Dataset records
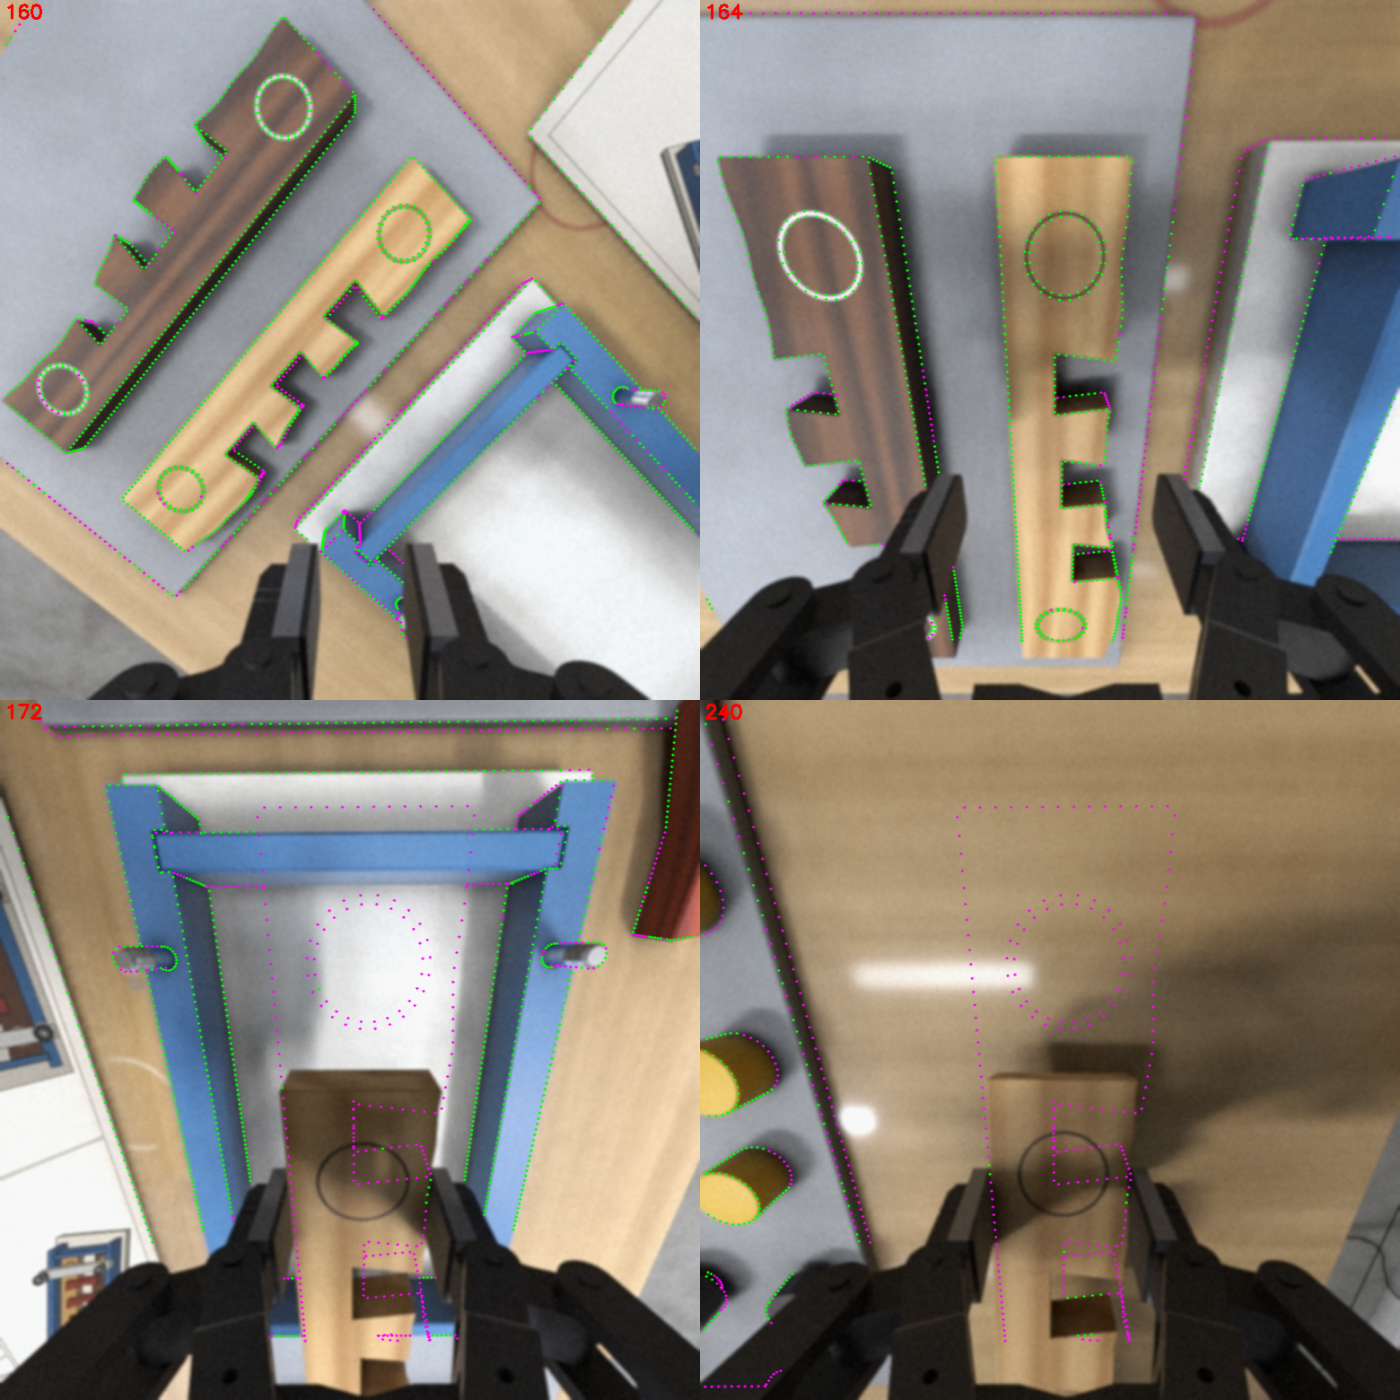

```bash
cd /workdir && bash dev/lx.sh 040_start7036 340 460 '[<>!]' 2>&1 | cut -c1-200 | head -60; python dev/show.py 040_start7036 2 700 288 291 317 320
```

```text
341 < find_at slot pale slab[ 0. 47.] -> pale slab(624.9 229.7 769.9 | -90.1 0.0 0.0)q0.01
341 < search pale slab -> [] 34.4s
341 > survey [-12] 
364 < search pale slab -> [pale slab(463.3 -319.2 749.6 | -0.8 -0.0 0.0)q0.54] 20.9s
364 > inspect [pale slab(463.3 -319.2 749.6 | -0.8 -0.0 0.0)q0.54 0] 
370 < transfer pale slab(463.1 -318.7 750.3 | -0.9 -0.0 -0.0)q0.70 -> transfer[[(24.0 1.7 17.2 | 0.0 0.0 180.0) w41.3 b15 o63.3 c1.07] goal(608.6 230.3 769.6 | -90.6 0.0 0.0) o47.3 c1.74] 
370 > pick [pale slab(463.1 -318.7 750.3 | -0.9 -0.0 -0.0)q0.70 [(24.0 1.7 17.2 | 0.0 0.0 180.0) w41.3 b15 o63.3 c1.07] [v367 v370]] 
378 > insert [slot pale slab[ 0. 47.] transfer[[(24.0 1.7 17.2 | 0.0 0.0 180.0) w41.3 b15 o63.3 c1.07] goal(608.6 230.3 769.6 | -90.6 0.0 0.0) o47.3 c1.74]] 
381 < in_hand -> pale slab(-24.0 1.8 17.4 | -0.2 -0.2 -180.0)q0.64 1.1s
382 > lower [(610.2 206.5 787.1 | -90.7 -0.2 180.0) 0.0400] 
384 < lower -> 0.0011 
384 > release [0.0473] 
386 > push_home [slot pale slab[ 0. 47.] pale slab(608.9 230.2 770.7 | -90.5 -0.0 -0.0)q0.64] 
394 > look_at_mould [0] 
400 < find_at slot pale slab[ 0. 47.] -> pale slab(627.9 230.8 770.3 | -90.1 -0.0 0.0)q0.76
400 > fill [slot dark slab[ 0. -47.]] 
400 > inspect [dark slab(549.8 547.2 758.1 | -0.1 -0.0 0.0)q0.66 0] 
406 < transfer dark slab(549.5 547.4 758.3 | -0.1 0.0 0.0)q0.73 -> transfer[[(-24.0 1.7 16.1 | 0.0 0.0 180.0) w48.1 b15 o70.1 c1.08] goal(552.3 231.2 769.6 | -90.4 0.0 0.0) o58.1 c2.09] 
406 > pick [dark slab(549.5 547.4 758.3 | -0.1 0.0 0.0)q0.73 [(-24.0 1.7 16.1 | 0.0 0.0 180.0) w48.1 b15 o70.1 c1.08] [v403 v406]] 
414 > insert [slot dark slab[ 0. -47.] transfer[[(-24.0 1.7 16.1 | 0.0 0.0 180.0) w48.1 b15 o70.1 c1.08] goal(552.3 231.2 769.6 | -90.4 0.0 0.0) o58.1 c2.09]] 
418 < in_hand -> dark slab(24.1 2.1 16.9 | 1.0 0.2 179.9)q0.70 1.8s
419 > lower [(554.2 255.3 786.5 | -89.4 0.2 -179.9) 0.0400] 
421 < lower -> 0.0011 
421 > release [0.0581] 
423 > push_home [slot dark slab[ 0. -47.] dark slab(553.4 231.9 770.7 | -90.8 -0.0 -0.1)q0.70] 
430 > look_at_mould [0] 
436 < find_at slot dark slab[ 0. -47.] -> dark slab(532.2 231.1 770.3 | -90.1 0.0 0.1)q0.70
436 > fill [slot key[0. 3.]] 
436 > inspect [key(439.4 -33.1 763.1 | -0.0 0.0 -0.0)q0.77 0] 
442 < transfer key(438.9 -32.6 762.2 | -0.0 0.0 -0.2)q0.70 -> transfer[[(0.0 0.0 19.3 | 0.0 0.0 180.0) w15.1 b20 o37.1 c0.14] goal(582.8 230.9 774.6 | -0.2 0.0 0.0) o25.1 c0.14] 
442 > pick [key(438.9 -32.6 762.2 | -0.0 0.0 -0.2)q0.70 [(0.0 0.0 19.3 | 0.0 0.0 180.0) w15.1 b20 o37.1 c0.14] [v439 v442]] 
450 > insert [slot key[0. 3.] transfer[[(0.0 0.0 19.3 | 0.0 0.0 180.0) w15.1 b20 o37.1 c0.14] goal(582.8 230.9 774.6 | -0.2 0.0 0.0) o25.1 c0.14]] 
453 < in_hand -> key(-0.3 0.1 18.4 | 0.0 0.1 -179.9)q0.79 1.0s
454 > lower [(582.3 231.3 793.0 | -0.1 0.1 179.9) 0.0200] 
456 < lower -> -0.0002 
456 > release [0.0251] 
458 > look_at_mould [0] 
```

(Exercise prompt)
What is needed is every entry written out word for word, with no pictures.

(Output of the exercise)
```bash
cd /workdir && bash dev/lx.sh 040_start7036 340 460 '[<>!]' 2>&1 | cut -c1-200 | head -60; python dev/show.py 040_start7036 2 700 288 291 317 320
```

```text
341 < find_at slot pale slab[ 0. 47.] -> pale slab(624.9 229.7 769.9 | -90.1 0.0 0.0)q0.01
341 < search pale slab -> [] 34.4s
341 > survey [-12] 
364 < search pale slab -> [pale slab(463.3 -319.2 749.6 | -0.8 -0.0 0.0)q0.54] 20.9s
364 > inspect [pale slab(463.3 -319.2 749.6 | -0.8 -0.0 0.0)q0.54 0] 
370 < transfer pale slab(463.1 -318.7 750.3 | -0.9 -0.0 -0.0)q0.70 -> transfer[[(24.0 1.7 17.2 | 0.0 0.0 180.0) w41.3 b15 o63.3 c1.07] goal(608.6 230.3 769.6 | -90.6 0.0 0.0) o47.3 c1.74] 
370 > pick [pale slab(463.1 -318.7 750.3 | -0.9 -0.0 -0.0)q0.70 [(24.0 1.7 17.2 | 0.0 0.0 180.0) w41.3 b15 o63.3 c1.07] [v367 v370]] 
378 > insert [slot pale slab[ 0. 47.] transfer[[(24.0 1.7 17.2 | 0.0 0.0 180.0) w41.3 b15 o63.3 c1.07] goal(608.6 230.3 769.6 | -90.6 0.0 0.0) o47.3 c1.74]] 
381 < in_hand -> pale slab(-24.0 1.8 17.4 | -0.2 -0.2 -180.0)q0.64 1.1s
382 > lower [(610.2 206.5 787.1 | -90.7 -0.2 180.0) 0.0400] 
384 < lower -> 0.0011 
384 > release [0.0473] 
386 > push_home [slot pale slab[ 0. 47.] pale slab(608.9 230.2 770.7 | -90.5 -0.0 -0.0)q0.64] 
394 > look_at_mould [0] 
400 < find_at slot pale slab[ 0. 47.] -> pale slab(627.9 230.8 770.3 | -90.1 -0.0 0.0)q0.76
400 > fill [slot dark slab[ 0. -47.]] 
400 > inspect [dark slab(549.8 547.2 758.1 | -0.1 -0.0 0.0)q0.66 0] 
406 < transfer dark slab(549.5 547.4 758.3 | -0.1 0.0 0.0)q0.73 -> transfer[[(-24.0 1.7 16.1 | 0.0 0.0 180.0) w48.1 b15 o70.1 c1.08] goal(552.3 231.2 769.6 | -90.4 0.0 0.0) o58.1 c2.09] 
406 > pick [dark slab(549.5 547.4 758.3 | -0.1 0.0 0.0)q0.73 [(-24.0 1.7 16.1 | 0.0 0.0 180.0) w48.1 b15 o70.1 c1.08] [v403 v406]] 
414 > insert [slot dark slab[ 0. -47.] transfer[[(-24.0 1.7 16.1 | 0.0 0.0 180.0) w48.1 b15 o70.1 c1.08] goal(552.3 231.2 769.6 | -90.4 0.0 0.0) o58.1 c2.09]] 
418 < in_hand -> dark slab(24.1 2.1 16.9 | 1.0 0.2 179.9)q0.70 1.8s
419 > lower [(554.2 255.3 786.5 | -89.4 0.2 -179.9) 0.0400] 
421 < lower -> 0.0011 
421 > release [0.0581] 
423 > push_home [slot dark slab[ 0. -47.] dark slab(553.4 231.9 770.7 | -90.8 -0.0 -0.1)q0.70] 
430 > look_at_mould [0] 
436 < find_at slot dark slab[ 0. -47.] -> dark slab(532.2 231.1 770.3 | -90.1 0.0 0.1)q0.70
436 > fill [slot key[0. 3.]] 
436 > inspect [key(439.4 -33.1 763.1 | -0.0 0.0 -0.0)q0.77 0] 
442 < transfer key(438.9 -32.6 762.2 | -0.0 0.0 -0.2)q0.70 -> transfer[[(0.0 0.0 19.3 | 0.0 0.0 180.0) w15.1 b20 o37.1 c0.14] goal(582.8 230.9 774.6 | -0.2 0.0 0.0) o25.1 c0.14] 
442 > pick [key(438.9 -32.6 762.2 | -0.0 0.0 -0.2)q0.70 [(0.0 0.0 19.3 | 0.0 0.0 180.0) w15.1 b20 o37.1 c0.14] [v439 v442]] 
450 > insert [slot key[0. 3.] transfer[[(0.0 0.0 19.3 | 0.0 0.0 180.0) w15.1 b20 o37.1 c0.14] goal(582.8 230.9 774.6 | -0.2 0.0 0.0) o25.1 c0.14]] 
453 < in_hand -> key(-0.3 0.1 18.4 | 0.0 0.1 -179.9)q0.79 1.0s
454 > lower [(582.3 231.3 793.0 | -0.1 0.1 179.9) 0.0200] 
456 < lower -> -0.0002 
456 > release [0.0251] 
458 > look_at_mould [0] 
```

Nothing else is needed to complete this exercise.